REDISCOVERING ALICE:  I have been a devoted Alice Walker  fan for more than 20 years. I have a note from her tucked inside my first edition of The Color Purple after she read some of my poetry and regretted that her small press was going out of business and she couldn't publish them. Hell, the fact that ALICE WALKER even read my poetry is a thrill beyond words. When you get to interact with a literary idol in even the smallest way, it buoys you (well, me at least) and makes me strive to do better.

I clearly remember marching into my local library in the early 1980s after The Color Purple was published and bringing it to the check out desk. My mother was forever running interference for me at the library, as the librarian always questioned the wisdom of letting someone so young check out "dirty" books. I always wanted to check out books on my own card, not have mom do it for me...that defeated the purpose. Mom stood behind me and said I read way beyond my age level and stared down the librarian until she stamped the book in my name. My Mom can be a crazy woman sometimes, but she understood and appreciated literature and instilled that love in me. I had read Judy Blume, Erica Jong, John Irving, Truman Capote, Tennessee Williams while I was still in junior high. Alice Walker would open my eyes to the world of black writers. If you were to look at my book collection (which is huge) you would see all of Alice's book, every book by Toni Morrison, Gloria Naylor, Rita Dove, Langston Hughes, Terry McMillan and the great Zora Neale Hurston.
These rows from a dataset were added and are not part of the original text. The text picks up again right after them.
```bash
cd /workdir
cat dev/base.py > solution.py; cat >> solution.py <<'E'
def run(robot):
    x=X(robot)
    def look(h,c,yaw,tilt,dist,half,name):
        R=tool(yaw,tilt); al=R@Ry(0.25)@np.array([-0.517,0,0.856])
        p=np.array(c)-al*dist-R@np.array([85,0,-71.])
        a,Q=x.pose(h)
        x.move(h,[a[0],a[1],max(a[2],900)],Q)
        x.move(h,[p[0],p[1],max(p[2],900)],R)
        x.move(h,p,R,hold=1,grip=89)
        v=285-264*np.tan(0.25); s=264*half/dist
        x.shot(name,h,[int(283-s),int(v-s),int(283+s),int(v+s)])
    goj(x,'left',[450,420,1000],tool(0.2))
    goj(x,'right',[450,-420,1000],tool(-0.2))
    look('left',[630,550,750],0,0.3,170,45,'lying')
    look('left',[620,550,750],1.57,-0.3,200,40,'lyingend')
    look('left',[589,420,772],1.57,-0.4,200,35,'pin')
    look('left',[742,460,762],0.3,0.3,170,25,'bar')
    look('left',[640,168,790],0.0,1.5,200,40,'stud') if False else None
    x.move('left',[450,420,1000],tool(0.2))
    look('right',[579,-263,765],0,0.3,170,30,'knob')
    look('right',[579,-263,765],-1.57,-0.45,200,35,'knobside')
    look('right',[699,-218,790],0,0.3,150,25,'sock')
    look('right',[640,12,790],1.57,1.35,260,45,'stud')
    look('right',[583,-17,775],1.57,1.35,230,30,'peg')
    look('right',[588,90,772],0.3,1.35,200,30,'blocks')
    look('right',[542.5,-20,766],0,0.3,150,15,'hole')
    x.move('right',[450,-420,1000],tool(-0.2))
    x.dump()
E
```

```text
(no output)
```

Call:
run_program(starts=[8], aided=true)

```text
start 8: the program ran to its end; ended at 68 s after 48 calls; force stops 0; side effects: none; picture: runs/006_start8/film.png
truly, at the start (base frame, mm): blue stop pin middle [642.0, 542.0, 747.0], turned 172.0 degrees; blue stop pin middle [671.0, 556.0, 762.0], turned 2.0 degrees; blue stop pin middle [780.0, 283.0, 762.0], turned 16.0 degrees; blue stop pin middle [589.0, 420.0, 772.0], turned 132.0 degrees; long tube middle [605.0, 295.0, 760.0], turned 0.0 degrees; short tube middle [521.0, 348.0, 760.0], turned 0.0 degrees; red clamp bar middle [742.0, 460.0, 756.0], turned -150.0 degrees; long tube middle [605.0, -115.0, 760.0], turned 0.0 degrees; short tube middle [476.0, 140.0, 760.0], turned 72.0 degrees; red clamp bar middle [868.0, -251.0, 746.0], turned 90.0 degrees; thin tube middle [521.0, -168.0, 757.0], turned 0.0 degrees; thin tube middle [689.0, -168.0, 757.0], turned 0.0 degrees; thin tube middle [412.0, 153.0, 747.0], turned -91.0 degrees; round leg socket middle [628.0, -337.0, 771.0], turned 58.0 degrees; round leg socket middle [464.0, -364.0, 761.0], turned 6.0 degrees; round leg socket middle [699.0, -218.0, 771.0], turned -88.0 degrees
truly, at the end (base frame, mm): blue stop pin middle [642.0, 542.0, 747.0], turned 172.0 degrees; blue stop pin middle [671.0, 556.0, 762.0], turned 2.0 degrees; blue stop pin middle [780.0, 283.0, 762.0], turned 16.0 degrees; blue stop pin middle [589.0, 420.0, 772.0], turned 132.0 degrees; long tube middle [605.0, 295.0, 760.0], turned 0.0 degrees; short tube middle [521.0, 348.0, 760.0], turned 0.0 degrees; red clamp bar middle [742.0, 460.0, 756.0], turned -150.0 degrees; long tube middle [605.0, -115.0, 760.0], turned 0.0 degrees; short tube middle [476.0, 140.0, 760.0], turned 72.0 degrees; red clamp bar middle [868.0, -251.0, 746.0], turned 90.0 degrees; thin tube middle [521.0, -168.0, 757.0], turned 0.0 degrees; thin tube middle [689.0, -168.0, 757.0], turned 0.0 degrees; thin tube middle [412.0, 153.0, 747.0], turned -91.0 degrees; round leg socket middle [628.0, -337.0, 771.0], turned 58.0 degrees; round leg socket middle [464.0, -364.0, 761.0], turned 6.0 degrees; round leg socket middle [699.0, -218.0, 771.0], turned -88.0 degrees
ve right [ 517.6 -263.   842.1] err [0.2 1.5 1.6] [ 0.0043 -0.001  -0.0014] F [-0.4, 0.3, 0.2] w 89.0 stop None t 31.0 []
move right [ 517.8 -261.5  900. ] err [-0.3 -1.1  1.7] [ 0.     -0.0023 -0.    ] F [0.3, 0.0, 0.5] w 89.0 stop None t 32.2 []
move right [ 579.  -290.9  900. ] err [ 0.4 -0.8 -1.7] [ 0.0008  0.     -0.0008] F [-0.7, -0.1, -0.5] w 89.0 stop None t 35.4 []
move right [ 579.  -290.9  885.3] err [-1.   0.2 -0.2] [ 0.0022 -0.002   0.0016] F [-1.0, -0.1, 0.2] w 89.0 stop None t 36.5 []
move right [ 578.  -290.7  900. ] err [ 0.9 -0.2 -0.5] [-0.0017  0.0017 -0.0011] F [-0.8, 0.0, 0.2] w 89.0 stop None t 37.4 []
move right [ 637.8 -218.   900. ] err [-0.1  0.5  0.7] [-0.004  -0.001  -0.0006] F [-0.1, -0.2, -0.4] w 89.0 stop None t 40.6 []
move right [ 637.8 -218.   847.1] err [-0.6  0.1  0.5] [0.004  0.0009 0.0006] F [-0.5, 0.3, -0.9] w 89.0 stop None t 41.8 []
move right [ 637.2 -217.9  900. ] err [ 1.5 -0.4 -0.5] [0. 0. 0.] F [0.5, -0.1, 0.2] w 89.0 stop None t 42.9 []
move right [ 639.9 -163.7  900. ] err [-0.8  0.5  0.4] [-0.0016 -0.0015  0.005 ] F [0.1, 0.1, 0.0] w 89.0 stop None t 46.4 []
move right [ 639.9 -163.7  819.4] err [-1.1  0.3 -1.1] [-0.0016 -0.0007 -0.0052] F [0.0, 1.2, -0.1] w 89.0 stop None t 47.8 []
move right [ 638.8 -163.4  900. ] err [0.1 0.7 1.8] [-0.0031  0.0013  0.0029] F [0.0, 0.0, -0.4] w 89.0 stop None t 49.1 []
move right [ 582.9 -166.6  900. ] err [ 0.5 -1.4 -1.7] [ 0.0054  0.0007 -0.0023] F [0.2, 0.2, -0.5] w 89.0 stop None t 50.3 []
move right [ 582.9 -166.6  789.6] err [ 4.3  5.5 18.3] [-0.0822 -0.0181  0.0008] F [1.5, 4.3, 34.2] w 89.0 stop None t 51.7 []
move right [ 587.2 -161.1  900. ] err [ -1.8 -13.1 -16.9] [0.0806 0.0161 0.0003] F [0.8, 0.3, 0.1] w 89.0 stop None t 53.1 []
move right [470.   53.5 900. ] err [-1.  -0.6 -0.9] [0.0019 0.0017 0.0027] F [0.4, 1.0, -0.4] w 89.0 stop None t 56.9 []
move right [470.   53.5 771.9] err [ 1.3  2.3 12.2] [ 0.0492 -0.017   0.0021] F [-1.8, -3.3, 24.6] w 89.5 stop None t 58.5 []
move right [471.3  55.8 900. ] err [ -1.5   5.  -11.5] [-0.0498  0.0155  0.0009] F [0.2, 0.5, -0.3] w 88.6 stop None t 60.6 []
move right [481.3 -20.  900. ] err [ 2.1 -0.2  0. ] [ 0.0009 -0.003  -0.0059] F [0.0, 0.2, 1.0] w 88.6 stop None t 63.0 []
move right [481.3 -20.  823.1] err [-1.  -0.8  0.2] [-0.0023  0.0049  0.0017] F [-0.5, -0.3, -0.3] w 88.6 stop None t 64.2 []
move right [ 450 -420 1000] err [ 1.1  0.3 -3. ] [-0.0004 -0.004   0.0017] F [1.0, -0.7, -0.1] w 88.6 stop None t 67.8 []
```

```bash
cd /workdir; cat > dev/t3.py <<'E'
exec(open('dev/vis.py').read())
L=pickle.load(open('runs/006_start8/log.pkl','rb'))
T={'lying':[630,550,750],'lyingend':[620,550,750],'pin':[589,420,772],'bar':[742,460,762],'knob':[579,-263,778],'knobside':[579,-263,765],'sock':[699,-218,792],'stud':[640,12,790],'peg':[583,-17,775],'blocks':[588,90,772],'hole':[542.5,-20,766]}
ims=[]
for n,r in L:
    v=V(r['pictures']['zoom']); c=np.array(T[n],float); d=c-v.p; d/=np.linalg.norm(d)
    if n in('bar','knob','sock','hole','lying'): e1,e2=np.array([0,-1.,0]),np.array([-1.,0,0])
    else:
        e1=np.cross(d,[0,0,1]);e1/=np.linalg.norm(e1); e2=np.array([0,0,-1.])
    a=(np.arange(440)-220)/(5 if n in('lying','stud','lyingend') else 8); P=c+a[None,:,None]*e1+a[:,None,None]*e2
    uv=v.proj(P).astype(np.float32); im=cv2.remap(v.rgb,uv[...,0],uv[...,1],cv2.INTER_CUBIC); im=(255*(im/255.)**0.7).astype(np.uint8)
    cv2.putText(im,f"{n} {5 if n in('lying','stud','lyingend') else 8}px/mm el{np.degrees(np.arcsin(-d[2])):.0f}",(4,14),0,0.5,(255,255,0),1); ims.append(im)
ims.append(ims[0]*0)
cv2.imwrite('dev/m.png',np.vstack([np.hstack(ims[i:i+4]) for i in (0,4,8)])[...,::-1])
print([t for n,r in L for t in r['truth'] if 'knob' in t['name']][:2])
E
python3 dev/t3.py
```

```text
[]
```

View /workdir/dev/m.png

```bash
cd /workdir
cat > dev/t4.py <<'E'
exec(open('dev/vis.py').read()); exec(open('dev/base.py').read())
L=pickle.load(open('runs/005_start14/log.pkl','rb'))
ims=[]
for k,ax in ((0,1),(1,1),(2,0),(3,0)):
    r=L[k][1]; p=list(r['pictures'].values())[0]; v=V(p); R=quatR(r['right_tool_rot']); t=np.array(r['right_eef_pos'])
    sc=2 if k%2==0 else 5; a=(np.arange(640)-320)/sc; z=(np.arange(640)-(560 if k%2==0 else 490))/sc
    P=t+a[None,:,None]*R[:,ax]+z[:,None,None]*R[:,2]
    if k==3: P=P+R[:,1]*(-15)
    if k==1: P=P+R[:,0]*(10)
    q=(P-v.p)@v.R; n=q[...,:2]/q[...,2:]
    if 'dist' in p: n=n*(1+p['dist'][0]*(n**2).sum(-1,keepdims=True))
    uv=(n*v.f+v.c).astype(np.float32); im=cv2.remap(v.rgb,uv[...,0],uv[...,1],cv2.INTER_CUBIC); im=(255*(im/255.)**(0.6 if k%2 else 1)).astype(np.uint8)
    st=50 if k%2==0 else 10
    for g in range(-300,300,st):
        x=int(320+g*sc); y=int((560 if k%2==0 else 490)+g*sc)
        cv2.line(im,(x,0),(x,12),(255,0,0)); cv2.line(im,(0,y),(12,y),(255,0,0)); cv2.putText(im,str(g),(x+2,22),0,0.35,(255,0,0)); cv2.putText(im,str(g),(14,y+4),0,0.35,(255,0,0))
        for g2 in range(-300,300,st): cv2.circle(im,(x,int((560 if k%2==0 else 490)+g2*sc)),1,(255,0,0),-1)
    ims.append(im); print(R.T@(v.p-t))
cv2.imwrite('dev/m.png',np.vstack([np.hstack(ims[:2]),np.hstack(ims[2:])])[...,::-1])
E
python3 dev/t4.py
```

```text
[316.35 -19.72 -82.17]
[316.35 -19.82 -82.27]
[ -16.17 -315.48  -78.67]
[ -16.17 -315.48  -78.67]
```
The Color Purple is one of the reasons I became a writer. Those spare, simple letters from Celie  to God still make me weep and want to sing with joy. When the film came out in 1986, my Mom, Dad and I were the only white people in the theater. I think my parents were nervous, but I was overjoyed. When Shug Avery launched into Maybe God Is Trying To Tell You Something, the audience in the theater was on its feet, dancing in the aisles, and  my little white ass was up and dancing with them. I don't do religion (the organized kind), but there was definitely a higher power working in that theater and on me...leading me to this place in time.

Yesterday, Susan Booth (artistic director for the Alliance Theatre) sent over a guest column that is going to run in the next issue of the magazine I edit, Atlanta Intown. The Alliance is world premiering the musical of The Color Purple. Susan began her column with a quote from one of my favorite Walker poems, How Poems Are Made: A Discredited View from her brilliant collection Horses Make A Landscape Look More Beautiful.
 
I know how poems are made.
 
There is a place the loss must go.
There is a place the gain must go.
The leftover love.
 
Susan didn't fill her column wining about the long hours of bringing the show to stage and the myriad of other hells a director goes through, she talked about how Alice Walker was a touchstone throughout her life. Thanks for reminding me, Susan. That snippet of poetry has been one of my touchstones, the reason I can put my life on paper for the masses. The reason I can write words on this Blog that the whole world can read.

Tonight, I am going to finish the final read-through of my novel, Conquering Venus. I am going to add another poem that I discovered by accident. The main character, Martin, is a poet in Paris and the novel is filled with his work. Someone asked me the other day how I could snap out of poetry mode into novel mode so quickly after all the work and promotion for Better To Travel. For me, the novel is the next logical step. BTT, in my mind, is the prequel to Conquering Venus - how the poems came into being. The leftover love.
 






Comments

BLUE said…
You work this, HBW! You truly raised the bar with this blog entry. I, too, am an Alice fan ... though I'm not really keen on all of her poetry (We'll talk about that later), I think she has one of the most poignant fiction writers and essayists of our time. "In Search Of Our Mothers' Gardens" is indeed a gem. And the short story collections, "In Love and In Trouble" and "You Can't Keep a Good Woman Down" are remarkable. I lol at the image of you and your mother, the checkout mafia at your library, ensuring that you would be fed in this way. Knowledge gained through books can be a feared thing. Remind me to tell you the story about how I got on an elevator when I was in high school with very scared-looking white doctors at a hospital while I was reading a copy of Langston Hughes' "The Ways of White Folks" ... I was laughing out loud at both the text and their fear.